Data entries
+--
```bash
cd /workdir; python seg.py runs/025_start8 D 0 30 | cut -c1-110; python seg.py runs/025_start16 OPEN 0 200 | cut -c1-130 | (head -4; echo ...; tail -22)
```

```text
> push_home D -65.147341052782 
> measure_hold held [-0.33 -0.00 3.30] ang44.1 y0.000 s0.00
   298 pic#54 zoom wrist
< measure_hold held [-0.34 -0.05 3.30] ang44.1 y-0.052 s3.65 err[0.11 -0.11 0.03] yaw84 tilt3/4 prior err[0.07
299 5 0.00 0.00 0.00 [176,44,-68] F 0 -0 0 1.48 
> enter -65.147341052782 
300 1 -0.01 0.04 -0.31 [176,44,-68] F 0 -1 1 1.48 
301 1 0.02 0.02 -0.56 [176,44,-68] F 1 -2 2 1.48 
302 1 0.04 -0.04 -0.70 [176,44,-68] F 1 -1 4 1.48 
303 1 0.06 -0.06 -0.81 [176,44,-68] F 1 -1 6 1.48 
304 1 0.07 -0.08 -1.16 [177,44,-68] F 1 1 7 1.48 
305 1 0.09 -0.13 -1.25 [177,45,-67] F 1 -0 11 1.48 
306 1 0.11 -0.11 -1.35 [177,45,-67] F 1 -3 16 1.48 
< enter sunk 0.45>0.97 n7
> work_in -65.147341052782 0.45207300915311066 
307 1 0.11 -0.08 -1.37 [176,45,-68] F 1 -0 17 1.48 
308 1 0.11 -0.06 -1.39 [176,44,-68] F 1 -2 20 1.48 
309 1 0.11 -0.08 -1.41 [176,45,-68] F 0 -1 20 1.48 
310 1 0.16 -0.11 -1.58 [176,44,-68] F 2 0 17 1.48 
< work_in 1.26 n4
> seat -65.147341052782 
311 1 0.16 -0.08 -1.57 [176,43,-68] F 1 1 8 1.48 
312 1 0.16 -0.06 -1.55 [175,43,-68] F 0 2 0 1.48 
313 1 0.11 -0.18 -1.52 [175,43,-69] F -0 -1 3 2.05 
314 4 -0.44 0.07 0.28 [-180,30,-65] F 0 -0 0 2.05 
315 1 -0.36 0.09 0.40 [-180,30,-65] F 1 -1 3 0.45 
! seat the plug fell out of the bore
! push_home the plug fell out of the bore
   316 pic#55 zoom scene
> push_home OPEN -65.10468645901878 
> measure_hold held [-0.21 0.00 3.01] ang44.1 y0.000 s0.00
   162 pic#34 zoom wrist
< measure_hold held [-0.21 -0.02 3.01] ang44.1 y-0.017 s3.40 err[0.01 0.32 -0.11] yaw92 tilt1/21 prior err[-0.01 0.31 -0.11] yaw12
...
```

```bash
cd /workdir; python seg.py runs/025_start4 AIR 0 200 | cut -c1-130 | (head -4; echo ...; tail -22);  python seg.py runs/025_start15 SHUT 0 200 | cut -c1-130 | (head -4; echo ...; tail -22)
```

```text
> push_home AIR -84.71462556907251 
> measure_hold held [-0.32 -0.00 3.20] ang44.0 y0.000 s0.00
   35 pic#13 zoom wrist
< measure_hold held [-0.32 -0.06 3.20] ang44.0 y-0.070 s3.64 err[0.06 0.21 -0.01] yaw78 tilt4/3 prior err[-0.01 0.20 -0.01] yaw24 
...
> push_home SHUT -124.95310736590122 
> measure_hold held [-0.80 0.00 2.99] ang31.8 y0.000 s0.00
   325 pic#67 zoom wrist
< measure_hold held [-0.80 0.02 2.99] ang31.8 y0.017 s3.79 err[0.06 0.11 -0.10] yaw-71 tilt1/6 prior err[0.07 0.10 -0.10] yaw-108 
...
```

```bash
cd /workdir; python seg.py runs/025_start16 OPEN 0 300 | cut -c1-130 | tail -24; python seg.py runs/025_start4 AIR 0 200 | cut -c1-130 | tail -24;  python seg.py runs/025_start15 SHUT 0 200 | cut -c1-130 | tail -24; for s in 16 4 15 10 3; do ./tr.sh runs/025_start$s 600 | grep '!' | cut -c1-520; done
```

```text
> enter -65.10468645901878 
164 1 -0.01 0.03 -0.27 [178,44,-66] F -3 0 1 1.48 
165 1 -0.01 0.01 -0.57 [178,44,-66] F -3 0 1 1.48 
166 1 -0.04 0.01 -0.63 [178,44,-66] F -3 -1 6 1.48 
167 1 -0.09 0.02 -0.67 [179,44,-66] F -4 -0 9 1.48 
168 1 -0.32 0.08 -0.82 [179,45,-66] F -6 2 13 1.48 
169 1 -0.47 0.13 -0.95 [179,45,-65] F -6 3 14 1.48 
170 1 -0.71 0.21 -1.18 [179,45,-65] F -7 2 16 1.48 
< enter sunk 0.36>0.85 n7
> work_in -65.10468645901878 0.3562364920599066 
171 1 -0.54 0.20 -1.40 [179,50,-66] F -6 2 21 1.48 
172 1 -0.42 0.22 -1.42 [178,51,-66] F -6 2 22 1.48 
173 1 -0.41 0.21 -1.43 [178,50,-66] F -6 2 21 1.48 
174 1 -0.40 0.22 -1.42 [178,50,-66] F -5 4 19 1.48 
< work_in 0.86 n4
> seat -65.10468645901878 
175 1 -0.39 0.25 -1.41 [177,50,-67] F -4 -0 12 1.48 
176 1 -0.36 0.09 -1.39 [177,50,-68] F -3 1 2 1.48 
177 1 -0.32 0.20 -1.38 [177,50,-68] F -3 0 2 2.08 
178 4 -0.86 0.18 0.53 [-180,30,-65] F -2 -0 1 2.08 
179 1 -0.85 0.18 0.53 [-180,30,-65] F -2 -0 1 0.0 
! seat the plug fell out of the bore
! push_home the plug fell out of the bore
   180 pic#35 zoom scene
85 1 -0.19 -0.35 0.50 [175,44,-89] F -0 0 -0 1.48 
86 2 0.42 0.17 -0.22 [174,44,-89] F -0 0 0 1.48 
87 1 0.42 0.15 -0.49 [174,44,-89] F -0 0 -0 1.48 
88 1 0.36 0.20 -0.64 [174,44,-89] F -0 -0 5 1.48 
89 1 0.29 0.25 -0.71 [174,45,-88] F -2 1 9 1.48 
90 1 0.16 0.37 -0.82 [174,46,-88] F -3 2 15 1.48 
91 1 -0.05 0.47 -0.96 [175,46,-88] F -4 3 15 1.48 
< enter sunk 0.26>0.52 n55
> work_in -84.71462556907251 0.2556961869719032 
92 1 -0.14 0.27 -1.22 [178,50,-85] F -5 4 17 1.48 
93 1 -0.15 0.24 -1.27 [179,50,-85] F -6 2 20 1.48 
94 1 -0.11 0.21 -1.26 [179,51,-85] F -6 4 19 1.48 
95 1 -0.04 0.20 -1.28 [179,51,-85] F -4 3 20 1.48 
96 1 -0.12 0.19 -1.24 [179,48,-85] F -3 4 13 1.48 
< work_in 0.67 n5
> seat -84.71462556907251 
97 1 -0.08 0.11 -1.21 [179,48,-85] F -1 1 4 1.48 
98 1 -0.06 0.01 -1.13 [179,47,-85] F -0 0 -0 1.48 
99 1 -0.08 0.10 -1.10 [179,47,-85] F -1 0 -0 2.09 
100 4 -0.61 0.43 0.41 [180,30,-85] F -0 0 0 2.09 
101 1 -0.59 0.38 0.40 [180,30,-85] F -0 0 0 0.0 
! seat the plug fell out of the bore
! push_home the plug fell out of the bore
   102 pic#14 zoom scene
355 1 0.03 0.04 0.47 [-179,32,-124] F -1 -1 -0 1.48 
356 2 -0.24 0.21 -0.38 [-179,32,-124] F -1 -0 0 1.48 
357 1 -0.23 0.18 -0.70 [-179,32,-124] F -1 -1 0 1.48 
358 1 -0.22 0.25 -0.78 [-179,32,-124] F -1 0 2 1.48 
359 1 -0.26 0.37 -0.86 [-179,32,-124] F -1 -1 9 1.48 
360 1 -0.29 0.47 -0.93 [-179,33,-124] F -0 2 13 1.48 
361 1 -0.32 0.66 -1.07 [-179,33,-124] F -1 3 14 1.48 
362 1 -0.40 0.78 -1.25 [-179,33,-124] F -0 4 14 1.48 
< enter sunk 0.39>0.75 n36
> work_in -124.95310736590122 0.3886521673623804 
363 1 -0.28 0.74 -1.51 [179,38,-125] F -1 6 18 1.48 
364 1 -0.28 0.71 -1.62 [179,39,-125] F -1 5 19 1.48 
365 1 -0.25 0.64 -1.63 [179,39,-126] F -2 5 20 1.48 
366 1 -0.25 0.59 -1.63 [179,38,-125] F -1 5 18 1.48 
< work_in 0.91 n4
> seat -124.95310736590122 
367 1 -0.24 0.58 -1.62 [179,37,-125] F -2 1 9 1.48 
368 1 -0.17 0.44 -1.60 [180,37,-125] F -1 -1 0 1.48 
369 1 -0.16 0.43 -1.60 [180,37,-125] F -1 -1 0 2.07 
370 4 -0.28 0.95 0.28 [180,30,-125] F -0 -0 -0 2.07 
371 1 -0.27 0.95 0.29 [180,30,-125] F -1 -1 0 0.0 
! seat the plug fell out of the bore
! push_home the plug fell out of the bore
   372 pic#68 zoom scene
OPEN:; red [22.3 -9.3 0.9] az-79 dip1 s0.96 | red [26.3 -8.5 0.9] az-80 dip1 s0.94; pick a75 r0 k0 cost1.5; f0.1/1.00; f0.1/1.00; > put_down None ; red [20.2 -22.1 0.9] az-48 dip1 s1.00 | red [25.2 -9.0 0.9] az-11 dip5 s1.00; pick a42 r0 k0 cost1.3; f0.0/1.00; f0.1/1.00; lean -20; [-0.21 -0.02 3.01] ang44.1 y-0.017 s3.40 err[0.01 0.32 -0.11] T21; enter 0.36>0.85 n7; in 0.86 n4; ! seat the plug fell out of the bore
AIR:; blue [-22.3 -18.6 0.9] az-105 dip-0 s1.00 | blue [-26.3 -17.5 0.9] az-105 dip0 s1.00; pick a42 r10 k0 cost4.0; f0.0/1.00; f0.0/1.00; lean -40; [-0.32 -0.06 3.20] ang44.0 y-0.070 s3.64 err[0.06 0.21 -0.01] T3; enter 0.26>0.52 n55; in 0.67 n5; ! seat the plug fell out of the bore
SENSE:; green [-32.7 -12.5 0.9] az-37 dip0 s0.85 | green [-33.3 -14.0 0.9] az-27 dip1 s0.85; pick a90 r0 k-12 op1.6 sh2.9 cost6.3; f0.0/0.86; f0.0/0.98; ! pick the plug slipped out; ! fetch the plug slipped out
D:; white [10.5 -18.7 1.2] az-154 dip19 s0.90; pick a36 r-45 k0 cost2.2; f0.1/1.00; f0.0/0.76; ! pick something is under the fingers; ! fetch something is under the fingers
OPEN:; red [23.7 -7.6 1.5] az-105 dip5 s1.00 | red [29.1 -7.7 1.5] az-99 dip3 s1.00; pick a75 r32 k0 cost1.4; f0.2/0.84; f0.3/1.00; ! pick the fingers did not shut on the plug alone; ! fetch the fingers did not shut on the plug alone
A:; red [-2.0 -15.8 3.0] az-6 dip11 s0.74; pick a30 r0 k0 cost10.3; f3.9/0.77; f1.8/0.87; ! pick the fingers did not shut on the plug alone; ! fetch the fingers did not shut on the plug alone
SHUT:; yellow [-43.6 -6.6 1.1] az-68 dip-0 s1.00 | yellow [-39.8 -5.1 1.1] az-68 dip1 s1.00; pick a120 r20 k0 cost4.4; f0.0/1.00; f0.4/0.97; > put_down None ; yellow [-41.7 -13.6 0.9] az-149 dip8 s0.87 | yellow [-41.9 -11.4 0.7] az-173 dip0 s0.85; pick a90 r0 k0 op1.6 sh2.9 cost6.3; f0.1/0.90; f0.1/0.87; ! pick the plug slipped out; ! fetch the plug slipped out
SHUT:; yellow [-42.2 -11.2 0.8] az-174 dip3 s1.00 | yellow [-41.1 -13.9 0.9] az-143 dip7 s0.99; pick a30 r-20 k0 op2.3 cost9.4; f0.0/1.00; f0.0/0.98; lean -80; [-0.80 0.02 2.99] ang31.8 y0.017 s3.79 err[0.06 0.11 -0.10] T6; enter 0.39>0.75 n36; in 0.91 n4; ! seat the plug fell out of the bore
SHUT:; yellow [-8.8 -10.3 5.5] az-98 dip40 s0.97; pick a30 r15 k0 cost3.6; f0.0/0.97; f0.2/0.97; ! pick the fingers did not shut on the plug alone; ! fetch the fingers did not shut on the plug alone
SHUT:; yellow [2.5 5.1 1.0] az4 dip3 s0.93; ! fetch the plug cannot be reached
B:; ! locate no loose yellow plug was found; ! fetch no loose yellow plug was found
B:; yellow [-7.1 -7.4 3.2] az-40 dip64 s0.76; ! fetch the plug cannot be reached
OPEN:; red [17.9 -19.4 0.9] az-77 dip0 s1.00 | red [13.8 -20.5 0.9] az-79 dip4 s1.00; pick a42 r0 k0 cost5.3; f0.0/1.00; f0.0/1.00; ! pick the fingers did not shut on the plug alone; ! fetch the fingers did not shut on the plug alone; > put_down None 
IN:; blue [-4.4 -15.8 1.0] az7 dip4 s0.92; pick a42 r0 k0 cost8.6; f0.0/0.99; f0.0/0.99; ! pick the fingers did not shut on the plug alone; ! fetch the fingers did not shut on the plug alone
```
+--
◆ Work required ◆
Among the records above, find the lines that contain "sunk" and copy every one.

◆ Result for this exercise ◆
< enter sunk 0.45>0.97 n7
< enter sunk 0.36>0.85 n7
< enter sunk 0.26>0.52 n55
< enter sunk 0.39>0.75 n36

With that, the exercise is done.